The present disclosure relates to a semiconductor device (RC-IGBT) for performing two functions of an insulated gate bipolar transistor (hereinafter simply referred to as “IGBT”) and a free wheel diode (hereinafter simply referred to as “FWD”) with one element, which is formed on a common semiconductor substrate.
A semiconductor device (RC-IGBT) in which one element is formed on a common semiconductor substrate in such a way as to perform the function of a IGBT and the function of a FWD is proposed up to now as a semiconductor device that constructs an inverter circuit for driving the load of a motor or the like. Specifically, this semiconductor device has an NMOS structure formed on an obverse side of a drift layer of an N− type, the NMOS structure being constructed of a base layer of a P type, an emitter layer of an N+ type, a gate structure, and an emitter electrode. The drift layer has a buffer layer of an N type formed on a reverse side thereof and the buffer has a collector layer of a P type selectively formed on a side opposite to the drift layer side thereof. Further, the semiconductor device has a collector electrode formed therein, the collector electrode being electrically connected to the collector layer and the buffer layer.

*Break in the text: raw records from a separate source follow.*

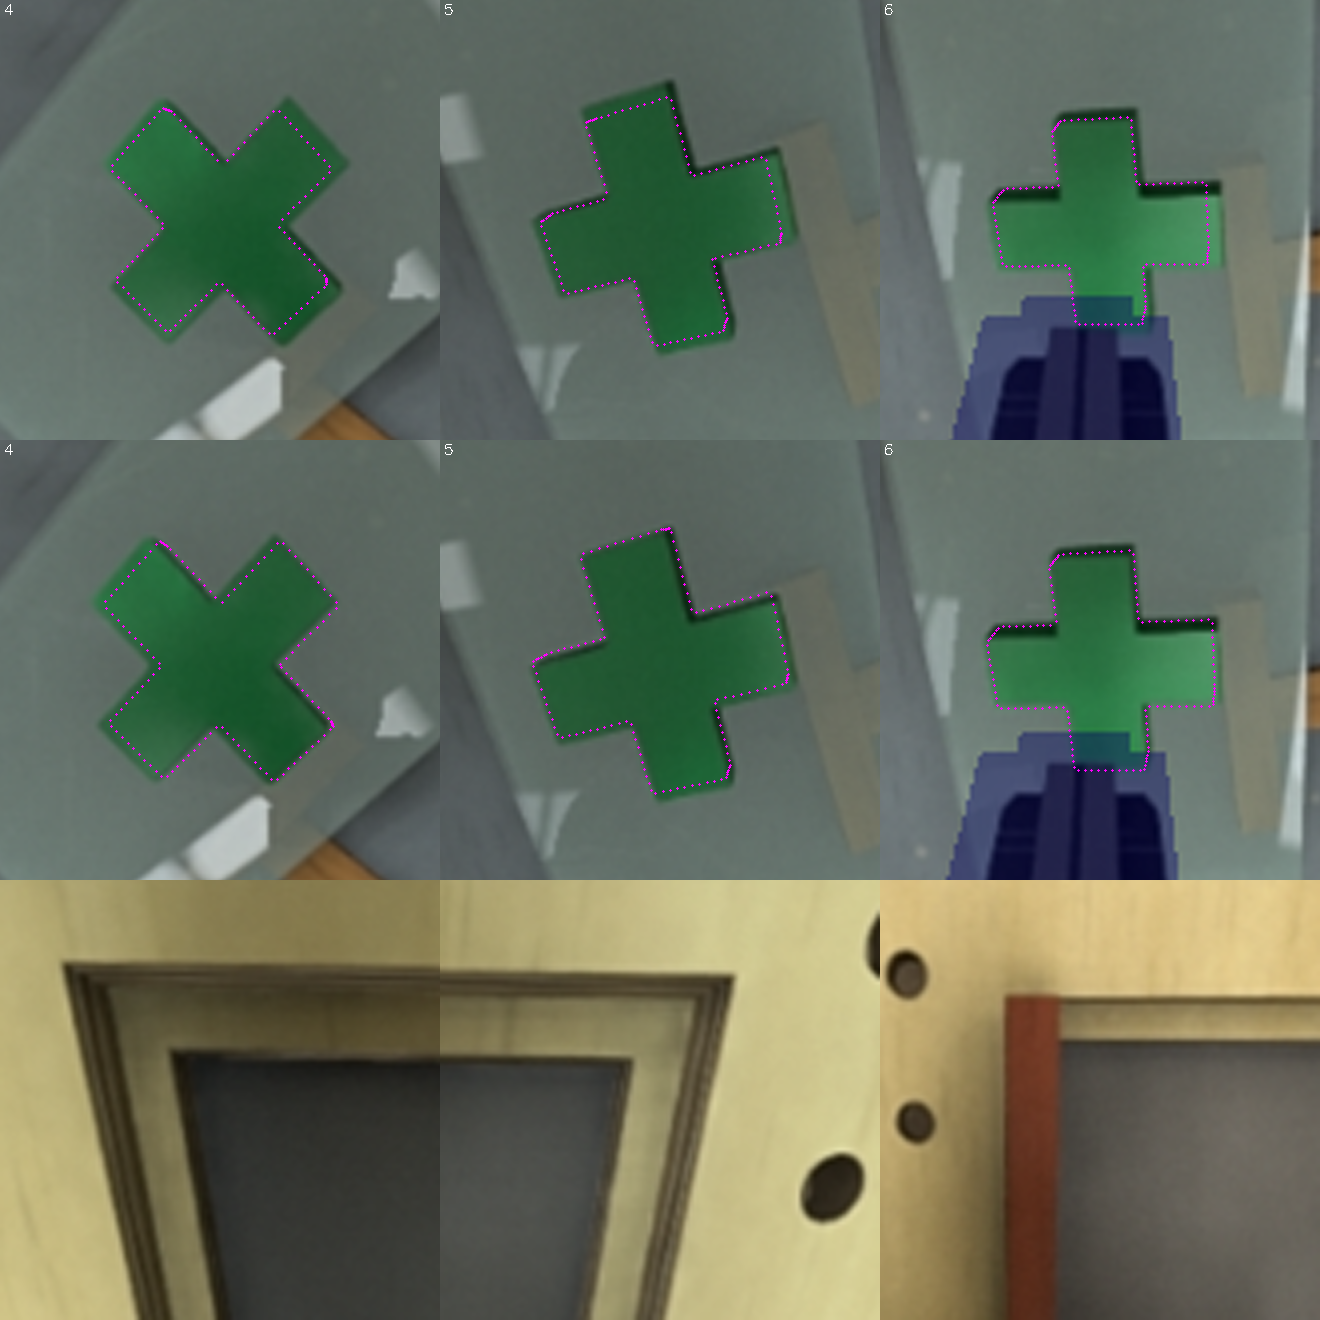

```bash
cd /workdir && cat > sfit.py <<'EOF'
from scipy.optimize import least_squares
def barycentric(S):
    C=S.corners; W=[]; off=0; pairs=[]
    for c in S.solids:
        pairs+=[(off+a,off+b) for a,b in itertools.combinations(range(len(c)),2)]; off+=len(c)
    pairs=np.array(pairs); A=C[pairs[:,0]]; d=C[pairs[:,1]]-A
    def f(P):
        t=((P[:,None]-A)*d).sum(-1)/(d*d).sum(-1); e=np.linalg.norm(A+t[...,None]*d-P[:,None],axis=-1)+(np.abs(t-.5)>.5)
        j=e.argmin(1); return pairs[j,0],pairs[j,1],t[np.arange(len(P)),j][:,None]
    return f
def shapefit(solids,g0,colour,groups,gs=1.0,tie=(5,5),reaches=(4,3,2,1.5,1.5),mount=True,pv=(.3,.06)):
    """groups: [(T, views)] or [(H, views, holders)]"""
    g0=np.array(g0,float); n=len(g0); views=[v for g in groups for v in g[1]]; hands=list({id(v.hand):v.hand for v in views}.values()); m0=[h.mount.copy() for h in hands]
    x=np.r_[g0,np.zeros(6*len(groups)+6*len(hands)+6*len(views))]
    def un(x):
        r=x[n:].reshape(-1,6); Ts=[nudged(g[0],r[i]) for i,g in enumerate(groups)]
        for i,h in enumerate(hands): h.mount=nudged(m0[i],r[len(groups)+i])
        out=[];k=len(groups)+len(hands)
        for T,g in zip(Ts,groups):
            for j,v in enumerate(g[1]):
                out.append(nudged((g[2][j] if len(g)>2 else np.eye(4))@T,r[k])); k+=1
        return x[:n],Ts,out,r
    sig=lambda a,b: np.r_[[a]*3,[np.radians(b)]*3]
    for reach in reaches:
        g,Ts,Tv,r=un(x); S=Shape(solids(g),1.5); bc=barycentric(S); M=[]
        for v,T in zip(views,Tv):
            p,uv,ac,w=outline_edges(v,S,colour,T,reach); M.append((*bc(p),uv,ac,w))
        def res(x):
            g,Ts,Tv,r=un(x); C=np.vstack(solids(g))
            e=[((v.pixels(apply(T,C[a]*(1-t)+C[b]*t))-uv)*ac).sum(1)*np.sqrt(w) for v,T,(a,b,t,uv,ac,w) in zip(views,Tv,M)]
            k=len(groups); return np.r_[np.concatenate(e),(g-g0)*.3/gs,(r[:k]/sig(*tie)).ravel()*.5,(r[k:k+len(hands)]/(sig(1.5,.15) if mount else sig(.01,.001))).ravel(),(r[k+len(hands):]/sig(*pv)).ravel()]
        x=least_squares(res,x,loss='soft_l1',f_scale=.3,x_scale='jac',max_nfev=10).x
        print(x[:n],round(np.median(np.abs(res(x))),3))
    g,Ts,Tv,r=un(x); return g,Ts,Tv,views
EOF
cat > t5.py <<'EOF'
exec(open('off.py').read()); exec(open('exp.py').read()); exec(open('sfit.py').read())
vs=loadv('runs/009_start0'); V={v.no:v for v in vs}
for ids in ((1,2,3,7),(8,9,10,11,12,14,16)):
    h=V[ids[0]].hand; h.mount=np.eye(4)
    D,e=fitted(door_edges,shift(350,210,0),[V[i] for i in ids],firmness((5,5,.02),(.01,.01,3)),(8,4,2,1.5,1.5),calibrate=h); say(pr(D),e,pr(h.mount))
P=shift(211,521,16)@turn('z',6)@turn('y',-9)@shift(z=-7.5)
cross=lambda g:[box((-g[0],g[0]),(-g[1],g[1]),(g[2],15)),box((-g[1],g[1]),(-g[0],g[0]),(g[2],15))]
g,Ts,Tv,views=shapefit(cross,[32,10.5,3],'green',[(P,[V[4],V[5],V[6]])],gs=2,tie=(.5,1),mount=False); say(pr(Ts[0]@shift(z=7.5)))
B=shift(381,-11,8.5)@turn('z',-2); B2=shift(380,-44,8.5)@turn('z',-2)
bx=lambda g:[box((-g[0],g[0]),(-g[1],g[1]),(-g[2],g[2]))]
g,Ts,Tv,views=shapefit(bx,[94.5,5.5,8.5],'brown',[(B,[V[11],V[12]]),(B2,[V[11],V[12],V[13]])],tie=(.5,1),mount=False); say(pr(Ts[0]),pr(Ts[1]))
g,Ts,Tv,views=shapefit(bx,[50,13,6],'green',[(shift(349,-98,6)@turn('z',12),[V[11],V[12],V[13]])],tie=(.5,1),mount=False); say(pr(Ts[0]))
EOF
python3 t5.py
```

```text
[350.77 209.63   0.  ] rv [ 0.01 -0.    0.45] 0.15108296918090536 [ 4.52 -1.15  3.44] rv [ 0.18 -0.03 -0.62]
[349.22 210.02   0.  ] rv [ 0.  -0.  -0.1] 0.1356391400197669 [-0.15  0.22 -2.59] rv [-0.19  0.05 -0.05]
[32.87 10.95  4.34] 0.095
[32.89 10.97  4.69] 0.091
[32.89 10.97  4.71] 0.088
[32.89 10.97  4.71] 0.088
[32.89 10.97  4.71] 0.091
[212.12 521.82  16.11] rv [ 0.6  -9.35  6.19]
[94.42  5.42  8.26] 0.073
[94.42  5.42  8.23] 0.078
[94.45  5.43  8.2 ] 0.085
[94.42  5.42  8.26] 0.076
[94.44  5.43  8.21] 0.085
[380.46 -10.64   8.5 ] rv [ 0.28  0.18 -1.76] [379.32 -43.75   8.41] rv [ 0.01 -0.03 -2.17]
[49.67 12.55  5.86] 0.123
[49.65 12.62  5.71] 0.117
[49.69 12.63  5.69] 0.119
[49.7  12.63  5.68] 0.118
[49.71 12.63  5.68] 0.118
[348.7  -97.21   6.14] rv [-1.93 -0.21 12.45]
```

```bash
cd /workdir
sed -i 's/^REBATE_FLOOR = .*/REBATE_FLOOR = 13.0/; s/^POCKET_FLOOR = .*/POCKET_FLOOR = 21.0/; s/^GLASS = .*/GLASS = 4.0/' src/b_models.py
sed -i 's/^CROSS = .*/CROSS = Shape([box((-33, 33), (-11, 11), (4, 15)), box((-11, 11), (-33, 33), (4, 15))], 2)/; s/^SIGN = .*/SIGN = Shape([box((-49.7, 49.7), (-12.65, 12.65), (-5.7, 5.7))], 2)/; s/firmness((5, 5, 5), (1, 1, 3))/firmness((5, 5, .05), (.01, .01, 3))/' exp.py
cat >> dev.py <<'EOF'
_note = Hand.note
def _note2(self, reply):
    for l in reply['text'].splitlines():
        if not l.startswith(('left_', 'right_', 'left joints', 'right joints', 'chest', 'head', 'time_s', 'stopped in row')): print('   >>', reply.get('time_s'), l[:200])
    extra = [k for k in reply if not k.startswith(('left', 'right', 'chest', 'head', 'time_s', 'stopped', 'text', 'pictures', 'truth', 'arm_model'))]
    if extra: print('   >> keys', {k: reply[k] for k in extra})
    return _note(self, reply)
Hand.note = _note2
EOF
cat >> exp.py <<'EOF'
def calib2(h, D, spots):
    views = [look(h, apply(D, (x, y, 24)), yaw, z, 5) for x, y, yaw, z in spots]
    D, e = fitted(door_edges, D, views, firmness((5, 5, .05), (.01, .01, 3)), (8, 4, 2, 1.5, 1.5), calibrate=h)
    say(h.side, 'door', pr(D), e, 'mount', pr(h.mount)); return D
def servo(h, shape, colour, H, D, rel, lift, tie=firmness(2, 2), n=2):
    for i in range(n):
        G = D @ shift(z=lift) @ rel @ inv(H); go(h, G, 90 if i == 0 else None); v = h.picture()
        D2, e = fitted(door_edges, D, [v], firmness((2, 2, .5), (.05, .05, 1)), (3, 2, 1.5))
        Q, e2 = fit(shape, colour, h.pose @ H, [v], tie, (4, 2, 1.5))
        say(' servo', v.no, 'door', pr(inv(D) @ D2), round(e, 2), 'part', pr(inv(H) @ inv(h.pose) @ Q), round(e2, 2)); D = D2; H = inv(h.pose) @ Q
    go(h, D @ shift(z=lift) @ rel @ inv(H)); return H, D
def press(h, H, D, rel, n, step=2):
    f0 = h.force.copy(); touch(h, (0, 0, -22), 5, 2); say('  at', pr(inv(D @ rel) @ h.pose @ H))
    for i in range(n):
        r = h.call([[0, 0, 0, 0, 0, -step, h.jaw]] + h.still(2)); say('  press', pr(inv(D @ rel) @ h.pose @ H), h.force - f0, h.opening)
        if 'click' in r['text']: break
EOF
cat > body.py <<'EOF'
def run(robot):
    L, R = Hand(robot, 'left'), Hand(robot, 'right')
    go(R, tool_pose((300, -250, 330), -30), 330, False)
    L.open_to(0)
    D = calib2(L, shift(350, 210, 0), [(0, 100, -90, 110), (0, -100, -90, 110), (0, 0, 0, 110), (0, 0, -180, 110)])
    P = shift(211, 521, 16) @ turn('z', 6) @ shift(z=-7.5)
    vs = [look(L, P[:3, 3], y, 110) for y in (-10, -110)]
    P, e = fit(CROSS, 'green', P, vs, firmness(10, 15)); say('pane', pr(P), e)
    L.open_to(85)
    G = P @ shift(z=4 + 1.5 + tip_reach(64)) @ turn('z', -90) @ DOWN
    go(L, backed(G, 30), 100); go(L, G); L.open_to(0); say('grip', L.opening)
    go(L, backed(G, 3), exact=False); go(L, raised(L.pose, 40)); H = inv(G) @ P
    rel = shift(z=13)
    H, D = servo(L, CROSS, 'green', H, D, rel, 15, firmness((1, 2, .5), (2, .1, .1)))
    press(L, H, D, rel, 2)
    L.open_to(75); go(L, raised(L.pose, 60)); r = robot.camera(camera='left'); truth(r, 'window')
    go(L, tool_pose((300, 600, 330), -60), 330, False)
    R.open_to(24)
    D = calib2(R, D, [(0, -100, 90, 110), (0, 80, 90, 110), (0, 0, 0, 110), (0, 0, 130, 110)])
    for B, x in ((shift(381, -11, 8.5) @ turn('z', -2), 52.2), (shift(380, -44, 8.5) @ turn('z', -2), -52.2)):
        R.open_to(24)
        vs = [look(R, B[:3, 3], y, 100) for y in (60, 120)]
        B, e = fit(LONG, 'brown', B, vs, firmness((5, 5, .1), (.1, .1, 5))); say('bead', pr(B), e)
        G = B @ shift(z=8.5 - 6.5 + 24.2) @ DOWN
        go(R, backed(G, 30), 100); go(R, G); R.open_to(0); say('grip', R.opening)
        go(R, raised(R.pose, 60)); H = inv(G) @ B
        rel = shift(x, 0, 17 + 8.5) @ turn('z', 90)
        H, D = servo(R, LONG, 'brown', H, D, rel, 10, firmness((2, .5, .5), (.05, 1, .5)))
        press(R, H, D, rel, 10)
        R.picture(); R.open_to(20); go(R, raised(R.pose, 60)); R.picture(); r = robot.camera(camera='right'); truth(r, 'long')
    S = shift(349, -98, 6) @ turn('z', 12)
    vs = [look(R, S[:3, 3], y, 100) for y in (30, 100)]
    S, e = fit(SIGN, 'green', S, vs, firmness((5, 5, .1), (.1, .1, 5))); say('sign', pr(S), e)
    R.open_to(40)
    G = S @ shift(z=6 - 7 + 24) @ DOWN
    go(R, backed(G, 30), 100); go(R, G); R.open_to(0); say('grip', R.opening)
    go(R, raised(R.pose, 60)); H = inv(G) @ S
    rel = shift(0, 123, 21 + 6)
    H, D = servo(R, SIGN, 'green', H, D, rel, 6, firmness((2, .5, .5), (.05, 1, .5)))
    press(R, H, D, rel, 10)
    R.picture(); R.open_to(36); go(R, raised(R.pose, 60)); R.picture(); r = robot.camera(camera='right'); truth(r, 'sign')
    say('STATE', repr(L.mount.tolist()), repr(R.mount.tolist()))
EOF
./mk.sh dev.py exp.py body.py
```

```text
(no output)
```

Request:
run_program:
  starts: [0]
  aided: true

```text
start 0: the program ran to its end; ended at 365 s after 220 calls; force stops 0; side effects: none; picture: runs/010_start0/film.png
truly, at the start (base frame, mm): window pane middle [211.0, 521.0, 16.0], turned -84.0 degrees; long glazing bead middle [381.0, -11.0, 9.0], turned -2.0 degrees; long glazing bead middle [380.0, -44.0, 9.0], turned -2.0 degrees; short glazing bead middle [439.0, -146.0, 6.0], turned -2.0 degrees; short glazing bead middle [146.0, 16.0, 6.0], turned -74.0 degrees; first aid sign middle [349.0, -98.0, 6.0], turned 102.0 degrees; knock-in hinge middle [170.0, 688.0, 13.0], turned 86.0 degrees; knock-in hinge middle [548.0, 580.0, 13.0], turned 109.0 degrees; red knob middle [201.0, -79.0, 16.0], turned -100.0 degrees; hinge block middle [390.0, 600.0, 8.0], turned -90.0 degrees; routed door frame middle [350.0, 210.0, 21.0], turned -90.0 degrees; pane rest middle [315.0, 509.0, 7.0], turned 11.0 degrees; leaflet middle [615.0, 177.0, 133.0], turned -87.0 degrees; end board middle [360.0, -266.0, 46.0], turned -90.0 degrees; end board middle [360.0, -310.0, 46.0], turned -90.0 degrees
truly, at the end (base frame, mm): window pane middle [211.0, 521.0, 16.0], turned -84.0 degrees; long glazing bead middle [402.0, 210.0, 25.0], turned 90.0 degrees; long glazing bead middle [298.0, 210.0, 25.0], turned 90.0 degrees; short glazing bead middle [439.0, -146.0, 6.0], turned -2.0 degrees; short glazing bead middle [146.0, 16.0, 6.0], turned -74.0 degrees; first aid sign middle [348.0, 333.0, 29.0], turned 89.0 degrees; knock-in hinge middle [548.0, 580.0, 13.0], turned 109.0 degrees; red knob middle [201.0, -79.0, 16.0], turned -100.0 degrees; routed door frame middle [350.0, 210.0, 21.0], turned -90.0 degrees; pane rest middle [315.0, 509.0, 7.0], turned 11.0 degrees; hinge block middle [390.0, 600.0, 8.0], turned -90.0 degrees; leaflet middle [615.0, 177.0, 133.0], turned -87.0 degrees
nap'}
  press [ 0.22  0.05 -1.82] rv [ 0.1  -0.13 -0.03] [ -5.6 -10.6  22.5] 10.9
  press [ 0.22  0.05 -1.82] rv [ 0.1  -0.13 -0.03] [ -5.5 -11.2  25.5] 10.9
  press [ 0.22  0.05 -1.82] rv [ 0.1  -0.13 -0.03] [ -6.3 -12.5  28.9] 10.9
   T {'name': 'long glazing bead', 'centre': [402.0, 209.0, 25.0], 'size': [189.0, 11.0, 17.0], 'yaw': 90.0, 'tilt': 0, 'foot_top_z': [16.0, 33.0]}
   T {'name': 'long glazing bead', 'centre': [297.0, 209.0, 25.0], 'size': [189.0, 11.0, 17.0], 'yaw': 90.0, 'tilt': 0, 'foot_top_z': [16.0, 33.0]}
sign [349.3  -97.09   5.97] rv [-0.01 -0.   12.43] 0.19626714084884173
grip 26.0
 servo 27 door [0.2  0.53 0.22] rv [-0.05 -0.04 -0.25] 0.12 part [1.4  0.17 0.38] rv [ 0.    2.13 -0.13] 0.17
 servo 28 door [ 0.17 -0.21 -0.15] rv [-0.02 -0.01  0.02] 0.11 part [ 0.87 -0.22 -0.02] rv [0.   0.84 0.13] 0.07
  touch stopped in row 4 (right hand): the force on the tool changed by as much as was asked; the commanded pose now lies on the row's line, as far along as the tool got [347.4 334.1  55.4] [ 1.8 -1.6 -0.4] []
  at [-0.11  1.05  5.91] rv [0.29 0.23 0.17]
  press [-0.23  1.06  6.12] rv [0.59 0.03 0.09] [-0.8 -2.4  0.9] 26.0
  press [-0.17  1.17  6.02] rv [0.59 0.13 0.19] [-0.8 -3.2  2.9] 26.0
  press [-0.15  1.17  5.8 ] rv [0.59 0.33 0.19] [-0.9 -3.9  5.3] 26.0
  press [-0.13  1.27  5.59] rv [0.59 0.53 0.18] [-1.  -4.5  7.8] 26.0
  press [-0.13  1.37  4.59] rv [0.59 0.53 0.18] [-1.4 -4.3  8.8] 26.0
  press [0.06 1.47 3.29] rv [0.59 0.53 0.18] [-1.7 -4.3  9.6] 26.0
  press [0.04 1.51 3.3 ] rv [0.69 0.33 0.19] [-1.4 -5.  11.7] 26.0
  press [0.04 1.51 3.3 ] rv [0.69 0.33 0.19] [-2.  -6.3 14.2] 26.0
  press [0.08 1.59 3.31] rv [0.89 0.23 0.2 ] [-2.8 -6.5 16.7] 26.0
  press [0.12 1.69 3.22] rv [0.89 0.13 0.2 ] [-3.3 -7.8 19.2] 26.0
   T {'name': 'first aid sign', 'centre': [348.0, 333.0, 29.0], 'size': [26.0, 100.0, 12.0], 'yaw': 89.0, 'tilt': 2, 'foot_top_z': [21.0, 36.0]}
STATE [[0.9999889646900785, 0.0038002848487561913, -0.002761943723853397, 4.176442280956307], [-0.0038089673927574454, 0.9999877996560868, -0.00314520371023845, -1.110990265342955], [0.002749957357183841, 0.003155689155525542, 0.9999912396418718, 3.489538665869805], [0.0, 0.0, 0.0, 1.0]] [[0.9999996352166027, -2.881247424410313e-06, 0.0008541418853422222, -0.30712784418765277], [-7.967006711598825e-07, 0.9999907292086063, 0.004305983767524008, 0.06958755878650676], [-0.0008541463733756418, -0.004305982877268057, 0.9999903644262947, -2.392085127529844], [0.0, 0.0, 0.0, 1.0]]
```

In this semiconductor device, when a specified electric potential is applied to a gate electrode of a gate structure, a channel region of the N type is formed in a base layer. Electrons are supplied to the drift layer via the channel region from an emitter electrode and the electrons supplied to the drift layer flow to a collector electrode via the buffer layer. The collector layer and the buffer layer are made to develop a short circuit by the collector electrode. This is because the buffer layer is the N type whereas the collector layer is the P type. When the electrons pass through the buffer layer, a voltage drop is caused by the resistance of the buffer layer. When the caused voltage drop is not less than a built-in voltage of a PN junction constructed between the collector layer and the buffer layer, holes are injected into the buffer layer from the collector layer. Then, the injected holes are supplied to the drift layer to thereby modulate the conductivity of the drift layer. In this way, voltage VCE to be applied between the collector electrode and the emitter electrode is made smaller, whereby the IGBT is brought into an ON state.
For this reason, in order to bring the IGBT of this semiconductor device (RC-IGBT) into the ON state to produce a low voltage VCE, there is required an electron current large enough to make a voltage, which is to be applied to the PN junction constructed of the collector layer and the buffer layer, the built-in voltage. In other words, in the case where only an electron current insufficient for making the voltage the built-in voltage flows, a conductivity modulation is not developed and hence the voltage VCE is held large.
This means that the semiconductor device (RC-IGBT) has a currentvoltage characteristic (I-V characteristic) to be shown below. That is, when a collector current Ic is 0 A, the voltage VCE is 0 V, and the voltage VCE becomes large in a region in which the corrector current Ic is small. When the electron current becomes more than the collector current Ic sufficient for developing the conductivity modulation, the voltage VCE abruptly becomes small.
This phenomenon is usually called a snapback phenomenon and is not desired practically. In this regard, as the collector current Ic is made larger, the voltage VCE is abruptly made small, and a maximum value of the voltage VCE just before the voltage VCE being abruptly made small is called a snapback voltage.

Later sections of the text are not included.